Transportation companies may protect themselves against potential claims for the above-referenced actions in a variety of ways, including:

  • Following guidelines established by WHO, CDC, and OSHA to protect against exposure to the virus
  • Developing an infectious disease preparedness response plan that considers and addresses the risk level of the worksite and job tasks
  • Ensuring employees implement basic infection prevention measures
  • Performing routine environmental cleaning

Businesses should review their emergency operations to determine what procedures and coordination are designated for a pandemic. Windels Marx has prepared a checklist that is available here.
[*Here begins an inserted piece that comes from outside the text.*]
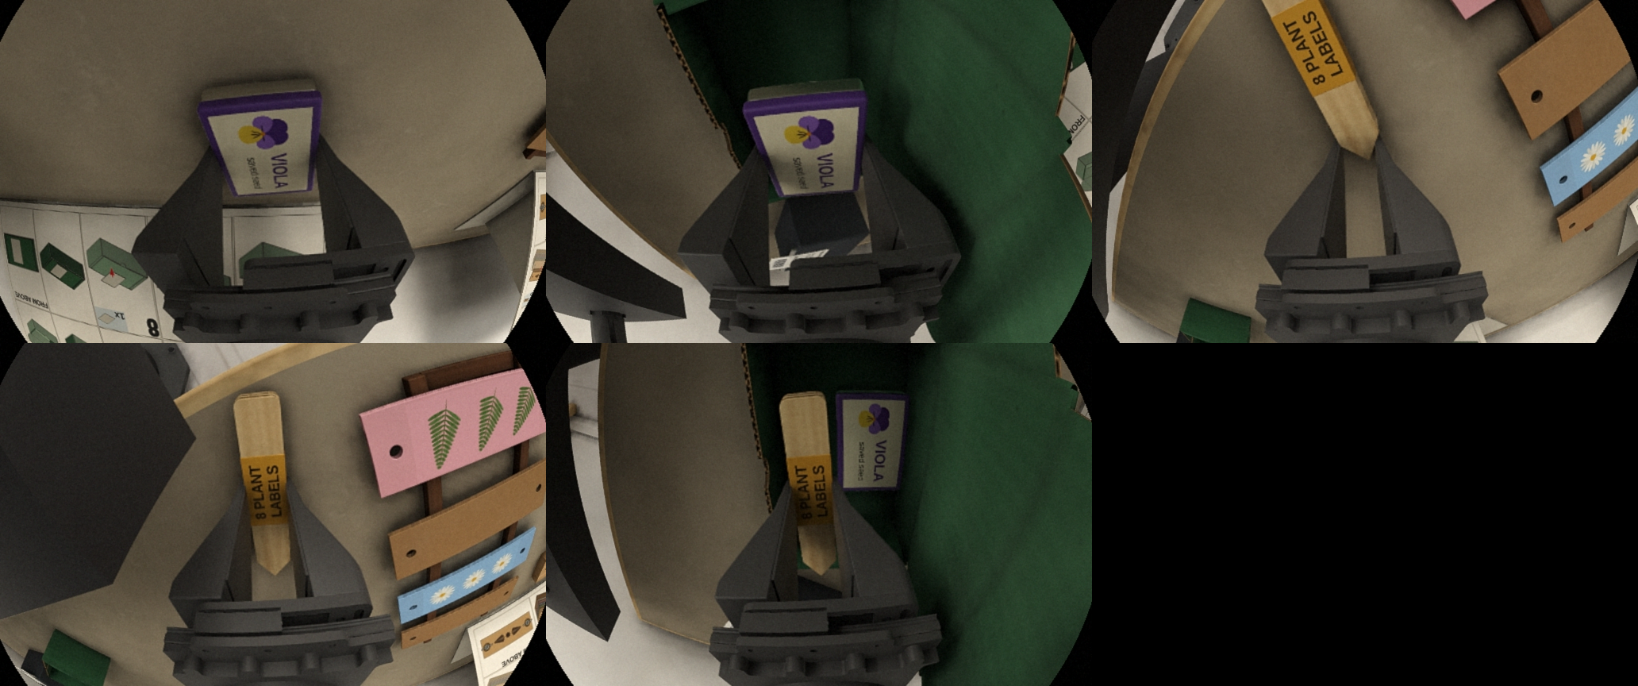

While ensuring your clients have a clean, safe ride is imperative, protecting your employees from exposure is equally important. "Ordinary diseases of life" (i.e., those to which the general public is equally exposed) are generally excluded from workers' compensation insurance programs, but if an employee can establish a direct causal connection to the workplace (e.g., a chauffeur transported a client who has tested positive for COVID-19), there may be a valid argument for workers' compensation insurance coverage. To the extent that other claims for employee-related coronavirus illness do not qualify for workers' compensation benefits, coverage might still be afforded under certain insurance policies. Business should review their insurance policies for relevant provisions.

The COVID-19 pandemic has raised questions as to whether the outbreak and ensuing government restrictions will excuse non-performance of otherwise binding contracts. Changing COVID-19 developments impact a party’s ability to potentially excuse contractual nonperformance through multiple legal theories, including force majeure provisions. The results will depend on the contractual language, the state law governing the contract, and purpose of the contract.

Traditionally, force majeure clauses can excuse a party’s nonperformance under a contract when extraordinary or unforeseen events prevent a party from fulfilling its contractual obligations. As defined by the leading treatise on contracts, a force majeure clause provides a means by which the parties may anticipate, in advance, a condition that will make performance impracticable.  When parties find that their contracts are silent on the force majeure issue, parties should assess alternative common law mechanisms for excuse of nonperformance. In the present circumstances, impossibility of performance via various government declarations would enable a viable argument that performance was rendered impossible “by law.”

As the COVID-19 pandemic continues to develop, businesses should take proactive steps to ensure continuity of operations sufficient to meet existing contractual obligations and evaluate whether their counterparties are doing the same. There are potentially multiple grounds to excuse non-performance due to the COVID-19 pandemic and ensuing government actions, which requires particular examination of the contractual language and the case law of the relevant jurisdiction.